What does Roth himself imagine is the "truth" about this fictive issue? Or does he care? "I should, shouldn't I?" He laughs. "I should care. The other night, I reread a little section where Zuckerman is trying to persuade Amy that Lonoff stole the incest theme from a biography of Hawthorne. And I thought, 'Did he?' Zuckerman makes this theory up, but Amy says Lonoff did commit incest with his sister. And Amy should know. But Amy's been brain-damaged. I don't know what the truth is. I think what's important is that the ambiguity is clear."
Roth doesn't mind a touch of the inexplicable. In "Exit Ghost," a pair of kittens in the Berkshires reappear as cats in Manhattan, with a completely different owner. "I just thought, 'Do it.' Why? I'm not responsible for that." Similarly, he acted on an impulse to drop in a long eulogy for George Plimpton, and an account of the funeral. "I like to introduce something new about two thirds of the way through a book," he says. "Not just tying the threads together, but something brand new. It's a challenge. You just go out there and do it." And, as many writers do after the fact, he's belatedly discovering what he actually did. At what point did he see that the two important women in the novel, Amy and the "delighting" young writer Jamie Logan—the object of Zuckerman's dead-end desire—have usefully assonant names? This makes him laugh, too. "About a week ago."

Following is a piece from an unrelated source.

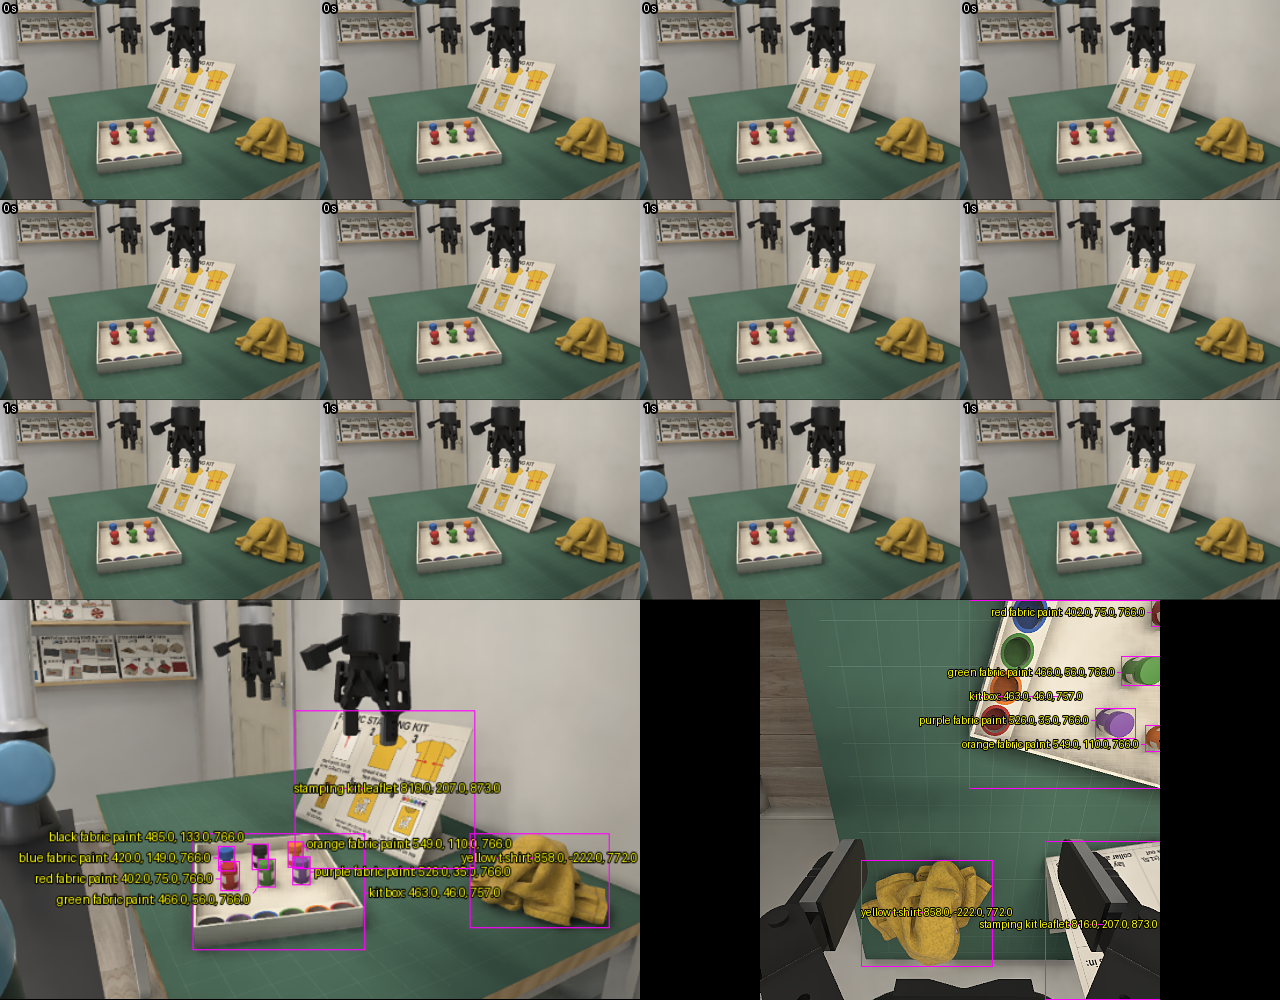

It's not that Roth tosses his books off—he simply knows when to let intuition light up the drudgery. He still keeps factory-worker hours, and retains the curiosity of a cub reporter. For the glove factory in "American Pastoral," he found an old-timer in Gloversville, N.Y., who cut a glove for him, then made him cut one. ("You know, I lost them. I wore them in the country, to carry wood for the fireplace. I shouldn't have, but they fit so badly. They're probably there by the wood bin.") For "Everyman," he interviewed a Dominican jeweler on Broadway and called another jeweler in Chicago. For "I Married a Communist," he visited a zinc mine. And "Exit Ghost" is conspicuously knowledgeable about the luggage business and upper-crust life in Houston. "It's the best part of the writing," Roth says. "Especially after 'American Pastoral,' I just found that going out and learning something was the greatest pleasure. And I would often say, 'Why the hell didn't I go into the glove business? I'd be so much happier'."